Page 21 of Soldiers


  Capn Lieut James Grant to be Captain

  Vice Heptune Dead

  Lieut Robert Wilson to be Capn Lieut

  Vice Grant Preferred

  Ensign Wilm Roberts to be Lt

  Vice Wilson preferred

  Joseph Wrigglesworth Volunteer to be Ensign

  Vice Roberts preferred.

  Because Heptune’s vacancy had been caused by his death, all these promotions were free, and swept up the senior officer of each rank below captain. But when Lieutenant Lord Borriedale of the 17th Foot sold out, the vacancies were filled by purchase:

  Ensign Isaac Cary to be Lieut

  Vice Lord Borriedale by Purchase

  Robert Ludlow Gent to be Ensign

  Vice Cary by Purchase.44

  Joseph Wrigglesworth would have been serving in North America as a gentleman volunteer, messing with the officers but doing duty as a private soldier, hoping that either gallantry in the field or comradeship at table would leave him well placed when an ensign’s vacancy came up. Sometimes the practice concealed fraud, for that gallant officer Lieutenant Colonel James Cockburne of the 35th listed his son William as a volunteer, drawing a private’s pay, before gaining him an under-age ensigncy. James Brotherton, a light dragoon officer in the Peninsula, thought that most volunteers were killed in an effort to make their names, ‘but those who escaped were well rewarded for their adventurous spirit.’45 Perhaps the best-known example of the successful volunteer is that of George Hennell, son of a Coventry ribbon manufacturer ‘in a moderate way of business’ who arrived in Spain in 1812 with a letter of introduction to Lieutenant General Sir Thomas Picton, who attached him the 94th Foot. Two days later he took part in the storming of Badajoz, and led the way up one of the storming ladders, shouting to encourage the men as he did so. He was promptly given an ensigncy in the excellent 43rd Foot. A gentleman volunteer is remembered in one of the classic images of the age. When Major General James Wolfe was mortally wounded at Quebec, Lieutenant Henry Browne and Volunteer James Henderson of the Louisbourg Grenadiers were with him at the end. Henderson is frozen forever in Edward Penny’s painting, gesturing helpfully towards Wolfe’s victorious firing line which is, alas for accuracy, far closer to the stricken general than was actually the case.
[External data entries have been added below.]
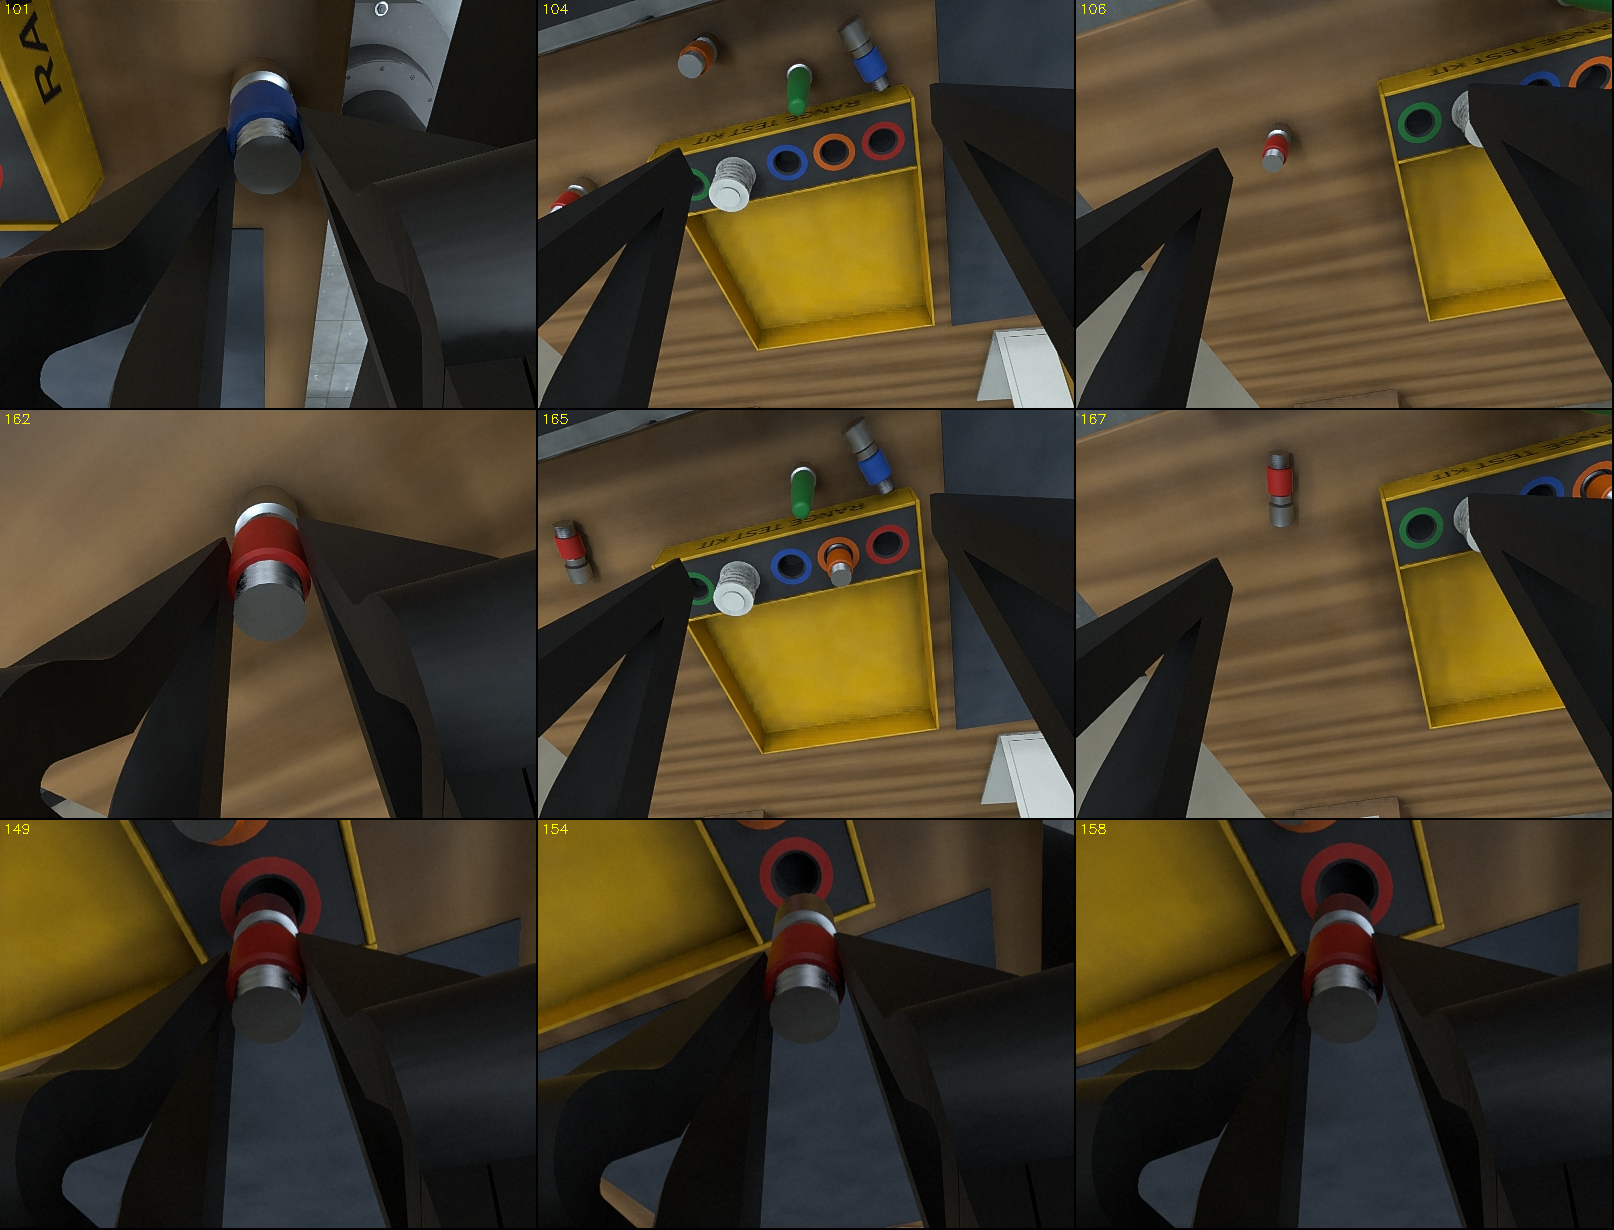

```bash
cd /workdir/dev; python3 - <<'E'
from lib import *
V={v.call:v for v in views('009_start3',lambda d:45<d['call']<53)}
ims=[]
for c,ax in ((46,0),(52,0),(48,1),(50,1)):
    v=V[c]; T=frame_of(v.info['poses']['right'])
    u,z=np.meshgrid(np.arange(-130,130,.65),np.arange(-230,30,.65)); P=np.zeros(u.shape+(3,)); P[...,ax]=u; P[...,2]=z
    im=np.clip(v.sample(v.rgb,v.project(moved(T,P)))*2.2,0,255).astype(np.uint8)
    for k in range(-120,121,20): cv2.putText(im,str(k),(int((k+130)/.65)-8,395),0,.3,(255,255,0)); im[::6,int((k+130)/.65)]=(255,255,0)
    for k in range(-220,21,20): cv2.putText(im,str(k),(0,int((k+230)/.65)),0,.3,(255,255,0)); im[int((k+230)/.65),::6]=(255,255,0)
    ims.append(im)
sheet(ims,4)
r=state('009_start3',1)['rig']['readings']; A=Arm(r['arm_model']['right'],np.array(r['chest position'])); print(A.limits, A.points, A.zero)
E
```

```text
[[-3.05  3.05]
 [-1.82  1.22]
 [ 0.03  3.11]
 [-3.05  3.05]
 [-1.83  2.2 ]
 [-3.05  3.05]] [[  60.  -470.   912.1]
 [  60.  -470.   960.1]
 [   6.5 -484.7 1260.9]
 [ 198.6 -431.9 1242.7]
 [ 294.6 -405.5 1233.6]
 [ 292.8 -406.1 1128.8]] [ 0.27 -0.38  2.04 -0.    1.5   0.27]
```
  Genuinely close to Wolfe when he died was his adjutant general, Major Isaac Barré, plucked from obscurity by his master, and told that he would have the honour of taking the victory dispatch homewards, duly receiving the promotion that usually came to such bearers of happy news. He now lamented to William Pitt that ‘one hapless stroke’, had robbed him of his patron, leaving him ‘in all the distressful circumstances of an orphan’ and a bullet had smashed his nose and left him blind in one eye.46 One man’s misfortune was another’s good luck. Wolfe left a thousand pounds apiece to four brother officers, one of whom was Colonel Adolphus Oughton, whose own career is a wonderful example of the manipulation of interest by an officer who worried, as many did, about looking after his family and friends.

  Oughton was the illegitimate son of Colonel Sir Adolphus Oughton, Baronet and MP, and Miss Frances Dickinson. The baronet, who had no other children, raised the boy as his own, and when he died in 1736 his friends rallied round to give the 17-year-old Adolphus a cornetcy in his father’s regiment, the 8th Dragoons. He bought a lieutenancy when he came into his legacy, and soon moved upwards, first into a captaincy in the newly-raised 61st Foot, and then into the 37th. He remained in the regiment for eighteen years. When Oughton joined it Christopher Green was serving in its ranks, and in 1746, having been sergeant major, he was commissioned without purchase, just two weeks after the battle of Culloden. The regiment had not behaved well at Falkirk in January that year, but at Culloden it stood firm before the plaid torrent, its right-flank platoons slamming the clansmen to a halt short of the line with their volleys, and the platoons on the left shoving with their bayonets as Camerons and Stewarts swirled into them. Perhaps Sergeant Major Green distinguished himself in the carnage on Drummossie Moor. He could scarcely have gained his commission without the approval of that stern old Huguenot Lieutenant Colonel Louis Dejean, who had stood behind the 37th’s colours, yelling encouragement in both French and English. Oughton became major in 1747 and lieutenant colonel commanding the 37th two years later, first appointing Ensign Green to the potentially lucrative post of quartermaster and then making him adjutant.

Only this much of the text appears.